Арифметика, однако, не лучший способ проникновения в душу художника. Между грубым скептическим здравомыслием старого майора и тонкой деликатностью его мечтательной супруги есть нечто общее, что и определяет стиль жизни дома и базис традиции; это общее – чувство долга. Тот самый русский идеализм, в обличителях которого суждено Писемскому ходить всю жизнь. Так, прежде чем сделаться обличителем идеализма, он сам становится идеалистом – по рождению, по воспитанию, по естественной, воспринятой от родителей, системе поведения.
В этом, собственно, нет ничего необычного. Дворянские поколения, вырастающие в имениях дореформенной России, за плечами бургомистров, под сводами дедовских библиотек, – люди, которым суждено в середине столетия осуществить великую эпопею крестьянского освобождения, – они все идеалисты. Из этого общего корня выходят и «люди сороковых годов» – слава и печаль русской культуры, и роковые «шестидесятники», их без жалости низвергшие. Жестокие бойцы – такие же дети русского идеализма, как и прекраснодушные мечтатели; безнадежные скептики являются из того же лона, что и ослепительные пророки.
Писемский – скептик. Он остается в истории русской духовности именно как последовательный враг прекраснодушия. Вся линия его поведения отвечает этой задаче, не только его писания. Явившись в столицу из «провинциальной глуши», он «подает» себя именно как простой, прямой, чуждый утонченным умственным самообманам знаток правды-матки. Это сказывается даже и в некоторой неаккуратности облика, в расстегнутом вороте, в манере говорить «быват» вместо «бывает», «знаш», вместо «знаешь», в манере шумно, демонстративно есть и пить.

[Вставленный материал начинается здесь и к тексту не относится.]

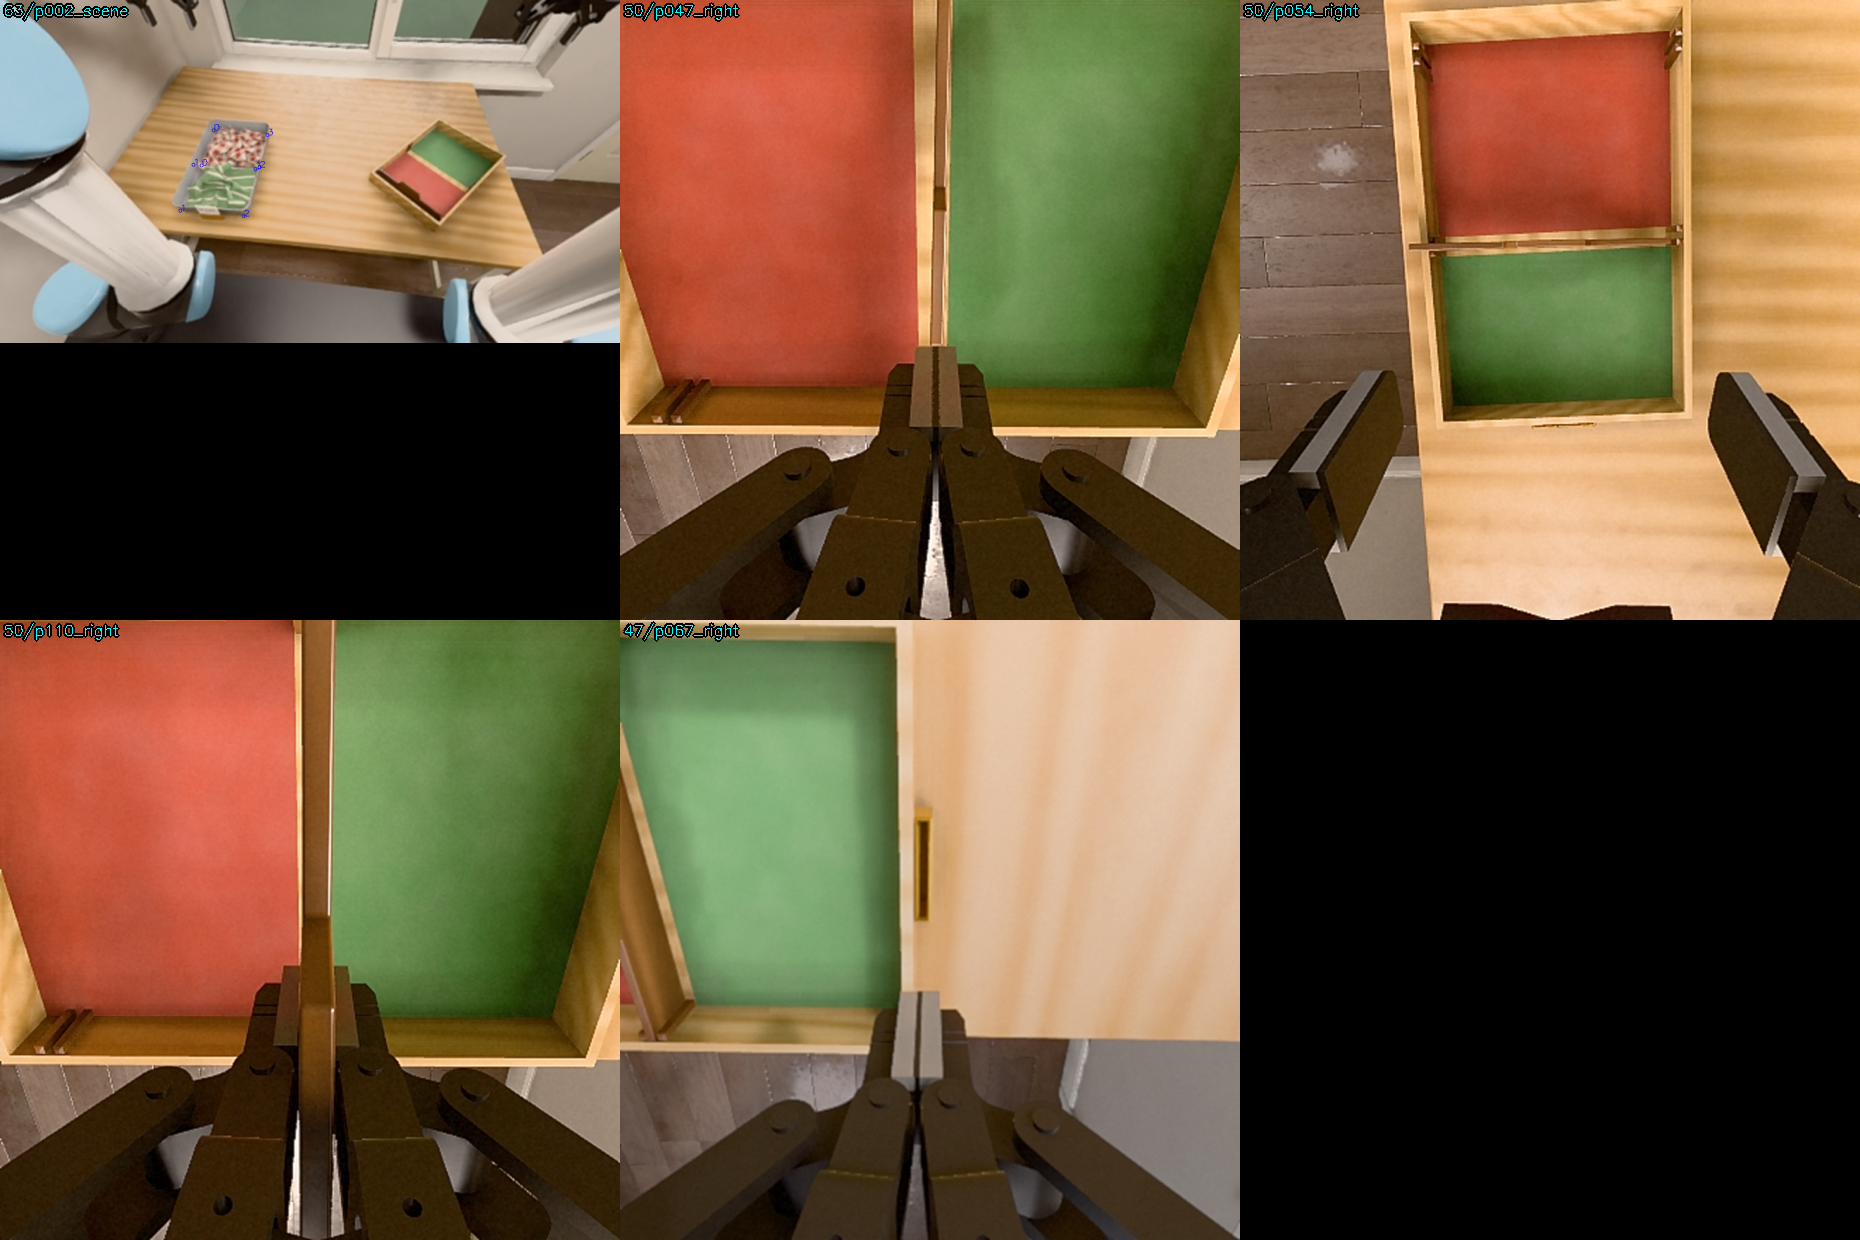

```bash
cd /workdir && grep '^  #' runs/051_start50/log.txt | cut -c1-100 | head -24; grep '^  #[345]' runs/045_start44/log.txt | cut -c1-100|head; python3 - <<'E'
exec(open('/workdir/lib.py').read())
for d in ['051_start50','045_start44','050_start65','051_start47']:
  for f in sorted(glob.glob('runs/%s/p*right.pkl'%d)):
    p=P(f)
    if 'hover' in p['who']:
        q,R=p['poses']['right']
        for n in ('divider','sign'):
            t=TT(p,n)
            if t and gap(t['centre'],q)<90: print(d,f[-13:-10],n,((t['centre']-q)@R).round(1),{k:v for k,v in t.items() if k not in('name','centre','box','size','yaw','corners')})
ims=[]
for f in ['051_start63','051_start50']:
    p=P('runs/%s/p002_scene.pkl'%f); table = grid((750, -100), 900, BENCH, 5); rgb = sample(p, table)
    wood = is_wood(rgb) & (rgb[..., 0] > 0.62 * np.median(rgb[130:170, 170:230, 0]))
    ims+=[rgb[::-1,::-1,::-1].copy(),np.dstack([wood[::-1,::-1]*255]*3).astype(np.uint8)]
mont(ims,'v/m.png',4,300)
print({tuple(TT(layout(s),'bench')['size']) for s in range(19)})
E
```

Гастрономический эпатаж тоже имеет оттенок программности, и столичные интеллектуалы знают это: они дают Писемскому хлесткое определение: «общественный рыгач». Так вот: подо всей этой вызывающей простотой-прямотой, под размашистым здравомыслием, под обидными для «идеальности» ухватками таится в истоке – самый нежный, самый беззащитный, самый беспомощный, коренной русский идеализм.